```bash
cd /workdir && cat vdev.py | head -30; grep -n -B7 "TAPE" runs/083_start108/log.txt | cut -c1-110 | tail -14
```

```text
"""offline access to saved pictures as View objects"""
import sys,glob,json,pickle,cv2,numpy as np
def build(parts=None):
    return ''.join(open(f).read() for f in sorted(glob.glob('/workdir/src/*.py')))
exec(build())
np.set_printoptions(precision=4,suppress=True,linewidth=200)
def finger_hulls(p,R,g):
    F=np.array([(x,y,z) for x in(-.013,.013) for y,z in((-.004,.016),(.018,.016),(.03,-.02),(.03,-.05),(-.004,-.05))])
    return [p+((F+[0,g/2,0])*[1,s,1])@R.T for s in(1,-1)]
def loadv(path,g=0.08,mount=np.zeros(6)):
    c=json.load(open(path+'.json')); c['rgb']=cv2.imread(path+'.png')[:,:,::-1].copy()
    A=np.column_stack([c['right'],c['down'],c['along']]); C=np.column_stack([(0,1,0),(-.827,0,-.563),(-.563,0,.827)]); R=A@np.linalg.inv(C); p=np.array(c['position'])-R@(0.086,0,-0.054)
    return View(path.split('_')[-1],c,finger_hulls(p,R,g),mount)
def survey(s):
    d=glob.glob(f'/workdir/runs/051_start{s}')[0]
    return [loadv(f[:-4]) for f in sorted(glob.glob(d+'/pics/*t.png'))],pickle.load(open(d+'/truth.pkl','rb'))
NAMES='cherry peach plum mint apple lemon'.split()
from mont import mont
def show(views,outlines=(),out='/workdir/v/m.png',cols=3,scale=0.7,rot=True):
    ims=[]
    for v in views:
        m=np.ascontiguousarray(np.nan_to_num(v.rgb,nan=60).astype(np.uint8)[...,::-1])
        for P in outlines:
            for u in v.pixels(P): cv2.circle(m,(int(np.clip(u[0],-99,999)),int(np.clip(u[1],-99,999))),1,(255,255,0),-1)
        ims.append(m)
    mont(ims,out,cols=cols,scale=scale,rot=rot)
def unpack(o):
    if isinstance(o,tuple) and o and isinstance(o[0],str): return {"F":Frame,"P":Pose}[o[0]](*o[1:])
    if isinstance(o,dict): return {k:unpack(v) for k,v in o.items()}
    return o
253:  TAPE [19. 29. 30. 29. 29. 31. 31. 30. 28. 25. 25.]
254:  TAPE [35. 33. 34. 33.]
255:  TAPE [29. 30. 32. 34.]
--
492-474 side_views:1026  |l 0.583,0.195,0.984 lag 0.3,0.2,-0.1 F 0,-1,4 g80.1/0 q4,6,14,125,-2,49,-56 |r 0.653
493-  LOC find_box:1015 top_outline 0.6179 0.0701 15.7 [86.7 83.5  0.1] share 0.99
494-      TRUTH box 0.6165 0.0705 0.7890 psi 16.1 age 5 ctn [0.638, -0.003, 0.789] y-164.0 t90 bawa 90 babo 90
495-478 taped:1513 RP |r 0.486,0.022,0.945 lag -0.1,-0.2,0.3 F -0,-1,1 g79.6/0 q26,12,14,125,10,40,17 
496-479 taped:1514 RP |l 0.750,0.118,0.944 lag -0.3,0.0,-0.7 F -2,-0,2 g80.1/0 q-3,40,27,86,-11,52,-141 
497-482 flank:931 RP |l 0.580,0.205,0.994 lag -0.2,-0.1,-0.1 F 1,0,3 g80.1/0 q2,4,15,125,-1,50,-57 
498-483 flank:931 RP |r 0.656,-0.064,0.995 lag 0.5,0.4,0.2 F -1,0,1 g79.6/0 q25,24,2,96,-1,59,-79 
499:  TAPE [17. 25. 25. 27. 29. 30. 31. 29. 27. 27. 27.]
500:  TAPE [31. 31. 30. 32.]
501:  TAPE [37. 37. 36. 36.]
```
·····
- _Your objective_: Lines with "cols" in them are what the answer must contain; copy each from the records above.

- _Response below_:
def show(views,outlines=(),out='/workdir/v/m.png',cols=3,scale=0.7,rot=True):
    mont(ims,out,cols=cols,scale=scale,rot=rot)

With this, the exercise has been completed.